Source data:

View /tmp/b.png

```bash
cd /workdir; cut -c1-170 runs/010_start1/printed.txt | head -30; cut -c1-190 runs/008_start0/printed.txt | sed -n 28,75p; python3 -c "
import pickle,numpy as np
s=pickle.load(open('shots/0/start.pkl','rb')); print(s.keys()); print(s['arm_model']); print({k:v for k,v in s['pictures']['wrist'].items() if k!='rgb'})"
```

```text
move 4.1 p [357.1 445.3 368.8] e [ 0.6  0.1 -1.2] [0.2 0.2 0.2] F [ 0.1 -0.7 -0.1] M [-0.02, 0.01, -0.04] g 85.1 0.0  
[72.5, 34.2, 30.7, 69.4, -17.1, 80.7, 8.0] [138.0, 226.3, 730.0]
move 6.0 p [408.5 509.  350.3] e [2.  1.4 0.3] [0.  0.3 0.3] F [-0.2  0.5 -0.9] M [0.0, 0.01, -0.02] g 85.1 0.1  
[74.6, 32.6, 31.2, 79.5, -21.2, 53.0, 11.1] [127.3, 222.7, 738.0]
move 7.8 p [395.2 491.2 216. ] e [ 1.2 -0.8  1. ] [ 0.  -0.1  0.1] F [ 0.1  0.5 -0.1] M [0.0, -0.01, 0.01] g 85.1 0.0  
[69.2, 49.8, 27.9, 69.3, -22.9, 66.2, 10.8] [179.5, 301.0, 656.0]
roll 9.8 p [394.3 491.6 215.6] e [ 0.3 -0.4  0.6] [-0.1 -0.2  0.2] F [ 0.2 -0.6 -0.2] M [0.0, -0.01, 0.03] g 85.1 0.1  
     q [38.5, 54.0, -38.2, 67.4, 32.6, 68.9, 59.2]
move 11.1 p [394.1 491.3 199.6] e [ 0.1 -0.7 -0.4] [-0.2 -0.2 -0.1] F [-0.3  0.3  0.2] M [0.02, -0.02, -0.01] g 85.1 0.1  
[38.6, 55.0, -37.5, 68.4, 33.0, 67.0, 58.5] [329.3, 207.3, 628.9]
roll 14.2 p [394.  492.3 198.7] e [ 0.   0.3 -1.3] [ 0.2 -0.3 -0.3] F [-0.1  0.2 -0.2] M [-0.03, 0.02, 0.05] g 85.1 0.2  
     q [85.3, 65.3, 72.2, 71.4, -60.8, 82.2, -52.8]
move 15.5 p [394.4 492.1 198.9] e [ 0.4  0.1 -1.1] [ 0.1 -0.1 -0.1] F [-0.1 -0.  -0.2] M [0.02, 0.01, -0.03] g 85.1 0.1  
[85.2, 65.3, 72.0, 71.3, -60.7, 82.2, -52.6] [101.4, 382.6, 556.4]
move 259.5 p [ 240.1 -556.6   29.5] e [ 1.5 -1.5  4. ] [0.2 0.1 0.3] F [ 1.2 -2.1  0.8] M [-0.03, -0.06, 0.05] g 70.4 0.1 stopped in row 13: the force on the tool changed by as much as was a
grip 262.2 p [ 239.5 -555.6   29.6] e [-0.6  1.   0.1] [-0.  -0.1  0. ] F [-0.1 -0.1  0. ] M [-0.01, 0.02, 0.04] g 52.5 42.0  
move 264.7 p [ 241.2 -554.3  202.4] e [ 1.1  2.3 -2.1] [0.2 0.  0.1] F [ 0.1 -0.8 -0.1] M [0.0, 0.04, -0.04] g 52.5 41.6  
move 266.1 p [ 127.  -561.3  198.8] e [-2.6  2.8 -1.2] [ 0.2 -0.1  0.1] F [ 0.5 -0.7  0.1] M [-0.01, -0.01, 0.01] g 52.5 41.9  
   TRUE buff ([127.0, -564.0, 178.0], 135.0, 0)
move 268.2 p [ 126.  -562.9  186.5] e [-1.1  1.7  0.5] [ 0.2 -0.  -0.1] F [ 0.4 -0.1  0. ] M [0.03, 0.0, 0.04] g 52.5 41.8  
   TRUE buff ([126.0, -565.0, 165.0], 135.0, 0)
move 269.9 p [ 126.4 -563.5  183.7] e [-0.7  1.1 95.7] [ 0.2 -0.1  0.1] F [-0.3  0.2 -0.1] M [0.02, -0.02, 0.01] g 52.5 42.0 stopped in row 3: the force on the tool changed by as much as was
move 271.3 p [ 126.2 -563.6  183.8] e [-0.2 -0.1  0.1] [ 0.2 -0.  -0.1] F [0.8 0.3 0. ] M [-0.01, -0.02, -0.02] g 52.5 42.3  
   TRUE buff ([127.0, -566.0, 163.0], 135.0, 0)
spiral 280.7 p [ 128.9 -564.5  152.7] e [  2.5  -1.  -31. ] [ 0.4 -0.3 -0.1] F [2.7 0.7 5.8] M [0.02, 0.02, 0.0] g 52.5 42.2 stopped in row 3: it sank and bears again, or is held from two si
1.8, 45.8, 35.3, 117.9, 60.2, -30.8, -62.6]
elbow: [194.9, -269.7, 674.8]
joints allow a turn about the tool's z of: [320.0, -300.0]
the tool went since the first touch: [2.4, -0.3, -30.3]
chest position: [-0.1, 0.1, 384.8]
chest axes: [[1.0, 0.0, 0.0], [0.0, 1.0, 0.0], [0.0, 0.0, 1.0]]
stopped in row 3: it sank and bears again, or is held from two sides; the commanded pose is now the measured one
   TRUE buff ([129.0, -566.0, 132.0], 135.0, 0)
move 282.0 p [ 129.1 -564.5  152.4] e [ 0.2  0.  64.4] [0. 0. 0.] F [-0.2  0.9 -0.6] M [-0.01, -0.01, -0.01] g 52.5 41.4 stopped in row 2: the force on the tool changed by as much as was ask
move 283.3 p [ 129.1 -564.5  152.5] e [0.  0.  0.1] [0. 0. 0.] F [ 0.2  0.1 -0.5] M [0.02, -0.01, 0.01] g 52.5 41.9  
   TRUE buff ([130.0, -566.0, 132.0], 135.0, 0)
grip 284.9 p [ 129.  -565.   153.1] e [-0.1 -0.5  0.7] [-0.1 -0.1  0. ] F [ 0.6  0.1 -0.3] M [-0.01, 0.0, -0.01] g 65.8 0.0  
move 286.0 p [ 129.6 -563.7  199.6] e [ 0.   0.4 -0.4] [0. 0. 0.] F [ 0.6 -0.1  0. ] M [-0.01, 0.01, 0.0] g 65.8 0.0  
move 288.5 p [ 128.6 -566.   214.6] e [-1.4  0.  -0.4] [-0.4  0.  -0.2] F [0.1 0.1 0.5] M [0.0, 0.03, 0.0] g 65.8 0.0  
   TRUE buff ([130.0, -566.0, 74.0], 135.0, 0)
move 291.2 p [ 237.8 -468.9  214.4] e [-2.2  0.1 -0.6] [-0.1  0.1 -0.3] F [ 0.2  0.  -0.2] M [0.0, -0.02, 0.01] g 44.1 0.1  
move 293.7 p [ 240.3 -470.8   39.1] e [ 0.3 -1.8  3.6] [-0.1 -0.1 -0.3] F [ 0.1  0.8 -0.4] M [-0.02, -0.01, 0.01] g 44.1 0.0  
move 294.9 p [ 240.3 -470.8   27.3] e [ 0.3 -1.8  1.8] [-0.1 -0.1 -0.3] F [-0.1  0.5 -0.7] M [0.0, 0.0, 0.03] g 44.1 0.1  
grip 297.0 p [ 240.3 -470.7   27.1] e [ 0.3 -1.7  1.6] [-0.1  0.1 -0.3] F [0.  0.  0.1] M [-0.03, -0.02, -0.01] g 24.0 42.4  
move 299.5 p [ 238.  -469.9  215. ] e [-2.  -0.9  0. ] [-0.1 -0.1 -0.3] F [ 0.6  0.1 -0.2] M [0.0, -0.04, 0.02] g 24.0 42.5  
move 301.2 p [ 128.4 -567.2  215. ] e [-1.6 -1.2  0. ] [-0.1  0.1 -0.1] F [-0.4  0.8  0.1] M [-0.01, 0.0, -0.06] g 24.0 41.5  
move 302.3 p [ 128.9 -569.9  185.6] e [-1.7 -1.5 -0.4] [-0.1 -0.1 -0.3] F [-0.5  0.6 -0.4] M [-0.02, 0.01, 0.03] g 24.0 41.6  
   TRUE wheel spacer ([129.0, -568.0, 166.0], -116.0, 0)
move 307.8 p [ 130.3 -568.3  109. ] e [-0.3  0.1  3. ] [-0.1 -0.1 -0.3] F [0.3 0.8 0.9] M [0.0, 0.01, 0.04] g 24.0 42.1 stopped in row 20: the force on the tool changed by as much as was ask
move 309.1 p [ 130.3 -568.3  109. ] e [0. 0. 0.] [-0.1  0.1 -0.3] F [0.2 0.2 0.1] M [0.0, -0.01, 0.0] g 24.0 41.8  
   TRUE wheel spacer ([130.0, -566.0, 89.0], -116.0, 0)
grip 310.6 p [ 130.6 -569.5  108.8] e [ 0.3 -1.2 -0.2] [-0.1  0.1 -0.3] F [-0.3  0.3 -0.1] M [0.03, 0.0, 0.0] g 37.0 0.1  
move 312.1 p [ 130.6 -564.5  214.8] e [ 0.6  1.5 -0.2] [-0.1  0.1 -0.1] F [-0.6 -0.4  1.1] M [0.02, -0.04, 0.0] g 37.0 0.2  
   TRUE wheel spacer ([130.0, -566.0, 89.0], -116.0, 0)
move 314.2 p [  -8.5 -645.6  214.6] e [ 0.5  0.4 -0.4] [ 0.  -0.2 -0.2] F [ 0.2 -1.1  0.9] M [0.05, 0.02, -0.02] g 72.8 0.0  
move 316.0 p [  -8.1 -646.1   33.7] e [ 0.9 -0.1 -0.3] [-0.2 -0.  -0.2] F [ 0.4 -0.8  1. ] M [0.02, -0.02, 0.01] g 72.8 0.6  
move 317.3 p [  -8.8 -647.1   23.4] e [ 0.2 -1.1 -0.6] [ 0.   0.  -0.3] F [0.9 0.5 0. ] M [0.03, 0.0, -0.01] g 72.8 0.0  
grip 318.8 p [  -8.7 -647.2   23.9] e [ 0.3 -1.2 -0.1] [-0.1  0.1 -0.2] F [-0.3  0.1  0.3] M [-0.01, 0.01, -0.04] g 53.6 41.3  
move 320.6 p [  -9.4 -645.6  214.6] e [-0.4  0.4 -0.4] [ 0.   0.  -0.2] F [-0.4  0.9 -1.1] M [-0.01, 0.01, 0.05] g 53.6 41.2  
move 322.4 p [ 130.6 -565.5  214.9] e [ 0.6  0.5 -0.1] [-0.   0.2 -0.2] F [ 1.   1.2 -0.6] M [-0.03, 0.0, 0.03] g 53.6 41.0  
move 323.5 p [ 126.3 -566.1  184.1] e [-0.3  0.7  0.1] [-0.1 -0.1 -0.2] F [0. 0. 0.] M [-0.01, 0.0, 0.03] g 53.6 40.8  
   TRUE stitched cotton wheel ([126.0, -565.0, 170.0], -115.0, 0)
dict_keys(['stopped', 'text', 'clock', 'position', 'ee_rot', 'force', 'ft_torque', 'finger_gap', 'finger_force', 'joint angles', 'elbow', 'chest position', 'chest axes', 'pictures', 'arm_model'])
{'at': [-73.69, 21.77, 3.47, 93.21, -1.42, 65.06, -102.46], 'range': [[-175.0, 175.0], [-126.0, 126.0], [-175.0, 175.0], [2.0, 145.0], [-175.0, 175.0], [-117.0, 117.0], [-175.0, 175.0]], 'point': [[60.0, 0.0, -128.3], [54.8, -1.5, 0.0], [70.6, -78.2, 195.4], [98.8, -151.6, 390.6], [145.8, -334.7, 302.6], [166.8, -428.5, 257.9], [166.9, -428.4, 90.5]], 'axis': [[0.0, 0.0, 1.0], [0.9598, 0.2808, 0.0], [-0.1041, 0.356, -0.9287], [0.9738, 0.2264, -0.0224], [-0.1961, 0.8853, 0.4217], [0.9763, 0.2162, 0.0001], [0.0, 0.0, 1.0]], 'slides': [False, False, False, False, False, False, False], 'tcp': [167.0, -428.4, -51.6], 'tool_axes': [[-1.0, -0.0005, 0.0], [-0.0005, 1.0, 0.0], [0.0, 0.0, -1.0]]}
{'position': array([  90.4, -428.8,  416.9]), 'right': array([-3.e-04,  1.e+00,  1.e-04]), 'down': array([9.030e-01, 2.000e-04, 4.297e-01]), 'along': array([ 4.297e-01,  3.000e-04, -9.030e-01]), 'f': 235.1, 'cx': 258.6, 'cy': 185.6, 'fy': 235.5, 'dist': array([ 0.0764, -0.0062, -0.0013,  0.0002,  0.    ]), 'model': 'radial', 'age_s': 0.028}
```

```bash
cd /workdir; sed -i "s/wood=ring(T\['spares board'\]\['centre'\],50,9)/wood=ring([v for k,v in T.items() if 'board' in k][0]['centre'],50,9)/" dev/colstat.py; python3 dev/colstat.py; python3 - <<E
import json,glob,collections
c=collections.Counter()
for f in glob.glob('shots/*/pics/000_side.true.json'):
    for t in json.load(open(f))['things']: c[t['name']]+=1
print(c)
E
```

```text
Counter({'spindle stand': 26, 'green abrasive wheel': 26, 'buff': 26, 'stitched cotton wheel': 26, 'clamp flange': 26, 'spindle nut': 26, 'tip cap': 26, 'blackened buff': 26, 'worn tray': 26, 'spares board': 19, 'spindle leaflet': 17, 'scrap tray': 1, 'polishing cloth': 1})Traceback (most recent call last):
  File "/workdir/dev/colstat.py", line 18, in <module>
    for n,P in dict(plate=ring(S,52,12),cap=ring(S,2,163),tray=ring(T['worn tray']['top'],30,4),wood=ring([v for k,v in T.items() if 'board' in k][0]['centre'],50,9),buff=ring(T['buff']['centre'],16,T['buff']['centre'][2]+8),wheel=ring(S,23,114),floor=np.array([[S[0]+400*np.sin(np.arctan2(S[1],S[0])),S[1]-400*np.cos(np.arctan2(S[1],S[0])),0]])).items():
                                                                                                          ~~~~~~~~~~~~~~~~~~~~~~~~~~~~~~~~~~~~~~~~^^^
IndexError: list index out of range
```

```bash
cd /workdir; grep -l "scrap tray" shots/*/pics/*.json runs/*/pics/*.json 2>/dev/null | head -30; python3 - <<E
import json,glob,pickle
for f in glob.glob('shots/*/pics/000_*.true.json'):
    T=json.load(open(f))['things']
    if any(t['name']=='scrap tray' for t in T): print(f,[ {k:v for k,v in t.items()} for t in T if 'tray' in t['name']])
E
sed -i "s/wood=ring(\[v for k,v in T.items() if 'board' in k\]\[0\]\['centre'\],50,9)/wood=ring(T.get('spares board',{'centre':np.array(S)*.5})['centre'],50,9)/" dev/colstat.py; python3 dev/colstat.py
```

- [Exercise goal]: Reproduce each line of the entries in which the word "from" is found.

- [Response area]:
spiral 280.7 p [ 128.9 -564.5  152.7] e [  2.5  -1.  -31. ] [ 0.4 -0.3 -0.1] F [2.7 0.7 5.8] M [0.02, 0.02, 0.0] g 52.5 42.2 stopped in row 3: it sank and bears again, or is held from two si
stopped in row 3: it sank and bears again, or is held from two sides; the commanded pose is now the measured one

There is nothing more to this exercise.